Resumo Jurídico
A Ausência de Vontade e a Impossibilidade de Negócio Jurídico: O Artigo 973 do Código Civil
O ordenamento jurídico brasileiro, através do artigo 973 do Código Civil, estabelece um princípio fundamental para a validade dos atos e negócios jurídicos: a necessidade de vontade livre e consciente. Este artigo é crucial para entender que, em determinadas situações, a mera aparência de um ato não é suficiente para gerar efeitos jurídicos, pois a ausência de intenção invalida a manifestação.

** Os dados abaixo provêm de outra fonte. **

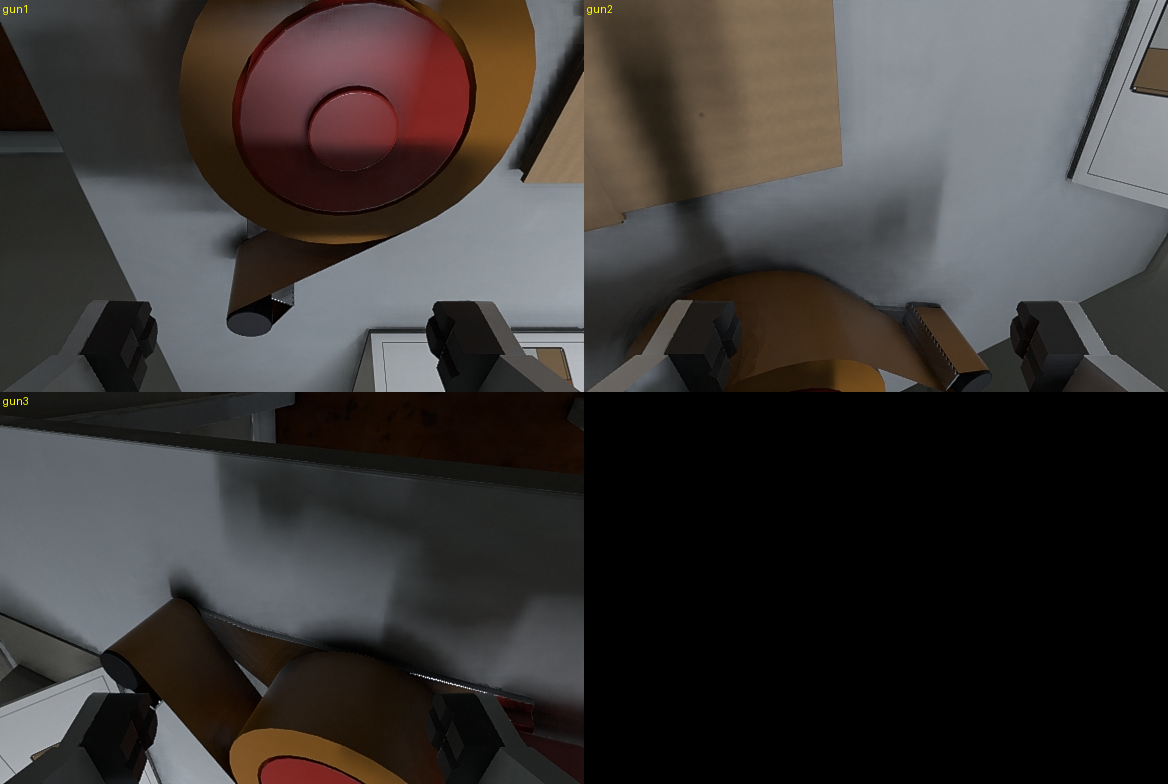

Em termos simples, o artigo 973 nos diz que não produzirá efeitos o ato que praticar alguém sem que tenha a necessária intenção. Isso significa que, para que um contrato, uma promessa, ou qualquer outro ato que gere direitos e obrigações seja válido, a pessoa que o pratica precisa ter a real intenção de fazê-lo e de produzir os efeitos que dele decorrem.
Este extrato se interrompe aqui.